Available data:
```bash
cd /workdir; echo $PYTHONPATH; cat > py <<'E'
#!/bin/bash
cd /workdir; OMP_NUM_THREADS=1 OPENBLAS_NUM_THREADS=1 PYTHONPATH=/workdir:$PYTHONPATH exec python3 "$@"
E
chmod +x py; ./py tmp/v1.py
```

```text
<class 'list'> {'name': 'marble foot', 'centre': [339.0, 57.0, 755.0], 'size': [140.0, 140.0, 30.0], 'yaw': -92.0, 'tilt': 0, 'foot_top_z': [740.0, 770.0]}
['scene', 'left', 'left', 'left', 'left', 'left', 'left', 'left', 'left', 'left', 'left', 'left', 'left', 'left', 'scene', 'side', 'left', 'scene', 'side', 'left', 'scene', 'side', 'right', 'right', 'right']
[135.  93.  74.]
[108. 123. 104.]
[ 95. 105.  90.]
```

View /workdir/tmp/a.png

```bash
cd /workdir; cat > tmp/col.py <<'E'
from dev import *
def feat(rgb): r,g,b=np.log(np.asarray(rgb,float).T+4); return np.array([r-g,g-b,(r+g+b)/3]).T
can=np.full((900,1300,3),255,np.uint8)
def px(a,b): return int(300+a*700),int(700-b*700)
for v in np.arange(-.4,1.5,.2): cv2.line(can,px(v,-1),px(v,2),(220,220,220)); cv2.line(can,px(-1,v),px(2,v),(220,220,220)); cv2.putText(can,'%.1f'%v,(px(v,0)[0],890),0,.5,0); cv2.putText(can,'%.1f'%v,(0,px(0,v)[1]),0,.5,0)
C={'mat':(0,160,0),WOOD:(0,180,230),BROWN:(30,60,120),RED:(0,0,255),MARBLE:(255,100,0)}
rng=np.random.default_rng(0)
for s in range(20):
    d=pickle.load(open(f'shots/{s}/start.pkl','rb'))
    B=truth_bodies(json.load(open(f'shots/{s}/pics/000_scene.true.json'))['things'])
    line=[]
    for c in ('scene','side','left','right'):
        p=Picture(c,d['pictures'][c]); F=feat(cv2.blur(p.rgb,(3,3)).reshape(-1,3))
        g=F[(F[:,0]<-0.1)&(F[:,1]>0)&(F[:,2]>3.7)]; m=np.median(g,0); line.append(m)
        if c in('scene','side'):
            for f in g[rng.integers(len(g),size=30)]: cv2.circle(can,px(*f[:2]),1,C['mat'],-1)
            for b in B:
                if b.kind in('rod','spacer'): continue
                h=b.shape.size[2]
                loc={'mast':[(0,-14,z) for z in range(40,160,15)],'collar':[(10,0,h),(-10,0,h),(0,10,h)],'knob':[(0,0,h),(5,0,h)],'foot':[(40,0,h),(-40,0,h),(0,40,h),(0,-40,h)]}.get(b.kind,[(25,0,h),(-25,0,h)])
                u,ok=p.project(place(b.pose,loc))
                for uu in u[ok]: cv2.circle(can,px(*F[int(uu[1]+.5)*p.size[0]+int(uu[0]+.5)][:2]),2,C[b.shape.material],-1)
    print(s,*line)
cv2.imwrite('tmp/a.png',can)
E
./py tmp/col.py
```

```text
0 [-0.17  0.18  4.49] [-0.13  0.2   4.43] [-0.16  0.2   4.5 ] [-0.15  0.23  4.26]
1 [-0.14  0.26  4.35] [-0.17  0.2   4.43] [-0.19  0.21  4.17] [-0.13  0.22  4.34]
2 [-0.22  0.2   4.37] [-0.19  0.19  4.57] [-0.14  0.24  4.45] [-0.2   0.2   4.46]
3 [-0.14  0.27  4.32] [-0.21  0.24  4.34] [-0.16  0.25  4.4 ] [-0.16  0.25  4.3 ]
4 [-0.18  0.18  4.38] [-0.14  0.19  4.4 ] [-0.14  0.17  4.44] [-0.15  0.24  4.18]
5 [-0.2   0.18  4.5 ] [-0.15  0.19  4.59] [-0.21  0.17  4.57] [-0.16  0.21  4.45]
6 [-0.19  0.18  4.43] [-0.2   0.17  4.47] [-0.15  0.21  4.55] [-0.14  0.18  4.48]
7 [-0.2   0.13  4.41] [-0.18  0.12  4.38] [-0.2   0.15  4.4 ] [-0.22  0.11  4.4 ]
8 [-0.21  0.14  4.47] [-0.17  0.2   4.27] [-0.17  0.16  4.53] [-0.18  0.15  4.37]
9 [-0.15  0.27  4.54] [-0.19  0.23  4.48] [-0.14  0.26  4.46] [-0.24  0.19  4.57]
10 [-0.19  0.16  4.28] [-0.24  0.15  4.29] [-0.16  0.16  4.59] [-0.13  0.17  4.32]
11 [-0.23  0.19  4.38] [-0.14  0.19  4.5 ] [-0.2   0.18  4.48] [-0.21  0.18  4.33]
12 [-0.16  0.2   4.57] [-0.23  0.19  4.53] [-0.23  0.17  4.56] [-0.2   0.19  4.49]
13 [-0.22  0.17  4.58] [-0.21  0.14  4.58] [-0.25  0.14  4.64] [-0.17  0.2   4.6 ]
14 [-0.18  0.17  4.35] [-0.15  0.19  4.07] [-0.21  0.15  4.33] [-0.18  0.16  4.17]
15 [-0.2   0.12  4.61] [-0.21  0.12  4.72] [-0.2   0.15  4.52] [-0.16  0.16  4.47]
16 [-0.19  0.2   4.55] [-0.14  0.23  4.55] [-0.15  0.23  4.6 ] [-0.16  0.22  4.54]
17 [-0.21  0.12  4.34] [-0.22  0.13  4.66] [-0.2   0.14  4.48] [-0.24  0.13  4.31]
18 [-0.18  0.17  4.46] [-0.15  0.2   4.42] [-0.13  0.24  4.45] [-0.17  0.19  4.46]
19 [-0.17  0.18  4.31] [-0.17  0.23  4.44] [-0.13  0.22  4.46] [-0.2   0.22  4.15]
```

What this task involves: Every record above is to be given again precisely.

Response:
```bash
cd /workdir; echo $PYTHONPATH; cat > py <<'E'
#!/bin/bash
cd /workdir; OMP_NUM_THREADS=1 OPENBLAS_NUM_THREADS=1 PYTHONPATH=/workdir:$PYTHONPATH exec python3 "$@"
E
chmod +x py; ./py tmp/v1.py
```

```text
<class 'list'> {'name': 'marble foot', 'centre': [339.0, 57.0, 755.0], 'size': [140.0, 140.0, 30.0], 'yaw': -92.0, 'tilt': 0, 'foot_top_z': [740.0, 770.0]}
['scene', 'left', 'left', 'left', 'left', 'left', 'left', 'left', 'left', 'left', 'left', 'left', 'left', 'left', 'scene', 'side', 'left', 'scene', 'side', 'left', 'scene', 'side', 'right', 'right', 'right']
[135.  93.  74.]
[108. 123. 104.]
[ 95. 105.  90.]
```

View /workdir/tmp/a.png

```bash
cd /workdir; cat > tmp/col.py <<'E'
from dev import *
def feat(rgb): r,g,b=np.log(np.asarray(rgb,float).T+4); return np.array([r-g,g-b,(r+g+b)/3]).T
can=np.full((900,1300,3),255,np.uint8)
def px(a,b): return int(300+a*700),int(700-b*700)
for v in np.arange(-.4,1.5,.2): cv2.line(can,px(v,-1),px(v,2),(220,220,220)); cv2.line(can,px(-1,v),px(2,v),(220,220,220)); cv2.putText(can,'%.1f'%v,(px(v,0)[0],890),0,.5,0); cv2.putText(can,'%.1f'%v,(0,px(0,v)[1]),0,.5,0)
C={'mat':(0,160,0),WOOD:(0,180,230),BROWN:(30,60,120),RED:(0,0,255),MARBLE:(255,100,0)}
rng=np.random.default_rng(0)
for s in range(20):
    d=pickle.load(open(f'shots/{s}/start.pkl','rb'))
    B=truth_bodies(json.load(open(f'shots/{s}/pics/000_scene.true.json'))['things'])
    line=[]
    for c in ('scene','side','left','right'):
        p=Picture(c,d['pictures'][c]); F=feat(cv2.blur(p.rgb,(3,3)).reshape(-1,3))
        g=F[(F[:,0]<-0.1)&(F[:,1]>0)&(F[:,2]>3.7)]; m=np.median(g,0); line.append(m)
        if c in('scene','side'):
            for f in g[rng.integers(len(g),size=30)]: cv2.circle(can,px(*f[:2]),1,C['mat'],-1)
            for b in B:
                if b.kind in('rod','spacer'): continue
                h=b.shape.size[2]
                loc={'mast':[(0,-14,z) for z in range(40,160,15)],'collar':[(10,0,h),(-10,0,h),(0,10,h)],'knob':[(0,0,h),(5,0,h)],'foot':[(40,0,h),(-40,0,h),(0,40,h),(0,-40,h)]}.get(b.kind,[(25,0,h),(-25,0,h)])
                u,ok=p.project(place(b.pose,loc))
                for uu in u[ok]: cv2.circle(can,px(*F[int(uu[1]+.5)*p.size[0]+int(uu[0]+.5)][:2]),2,C[b.shape.material],-1)
    print(s,*line)
cv2.imwrite('tmp/a.png',can)
E
./py tmp/col.py
```

```text
0 [-0.17  0.18  4.49] [-0.13  0.2   4.43] [-0.16  0.2   4.5 ] [-0.15  0.23  4.26]
1 [-0.14  0.26  4.35] [-0.17  0.2   4.43] [-0.19  0.21  4.17] [-0.13  0.22  4.34]
2 [-0.22  0.2   4.37] [-0.19  0.19  4.57] [-0.14  0.24  4.45] [-0.2   0.2   4.46]
3 [-0.14  0.27  4.32] [-0.21  0.24  4.34] [-0.16  0.25  4.4 ] [-0.16  0.25  4.3 ]
4 [-0.18  0.18  4.38] [-0.14  0.19  4.4 ] [-0.14  0.17  4.44] [-0.15  0.24  4.18]
5 [-0.2   0.18  4.5 ] [-0.15  0.19  4.59] [-0.21  0.17  4.57] [-0.16  0.21  4.45]
6 [-0.19  0.18  4.43] [-0.2   0.17  4.47] [-0.15  0.21  4.55] [-0.14  0.18  4.48]
7 [-0.2   0.13  4.41] [-0.18  0.12  4.38] [-0.2   0.15  4.4 ] [-0.22  0.11  4.4 ]
8 [-0.21  0.14  4.47] [-0.17  0.2   4.27] [-0.17  0.16  4.53] [-0.18  0.15  4.37]
9 [-0.15  0.27  4.54] [-0.19  0.23  4.48] [-0.14  0.26  4.46] [-0.24  0.19  4.57]
10 [-0.19  0.16  4.28] [-0.24  0.15  4.29] [-0.16  0.16  4.59] [-0.13  0.17  4.32]
11 [-0.23  0.19  4.38] [-0.14  0.19  4.5 ] [-0.2   0.18  4.48] [-0.21  0.18  4.33]
12 [-0.16  0.2   4.57] [-0.23  0.19  4.53] [-0.23  0.17  4.56] [-0.2   0.19  4.49]
13 [-0.22  0.17  4.58] [-0.21  0.14  4.58] [-0.25  0.14  4.64] [-0.17  0.2   4.6 ]
14 [-0.18  0.17  4.35] [-0.15  0.19  4.07] [-0.21  0.15  4.33] [-0.18  0.16  4.17]
15 [-0.2   0.12  4.61] [-0.21  0.12  4.72] [-0.2   0.15  4.52] [-0.16  0.16  4.47]
16 [-0.19  0.2   4.55] [-0.14  0.23  4.55] [-0.15  0.23  4.6 ] [-0.16  0.22  4.54]
17 [-0.21  0.12  4.34] [-0.22  0.13  4.66] [-0.2   0.14  4.48] [-0.24  0.13  4.31]
18 [-0.18  0.17  4.46] [-0.15  0.2   4.42] [-0.13  0.24  4.45] [-0.17  0.19  4.46]
19 [-0.17  0.18  4.31] [-0.17  0.23  4.44] [-0.13  0.22  4.46] [-0.2   0.22  4.15]
```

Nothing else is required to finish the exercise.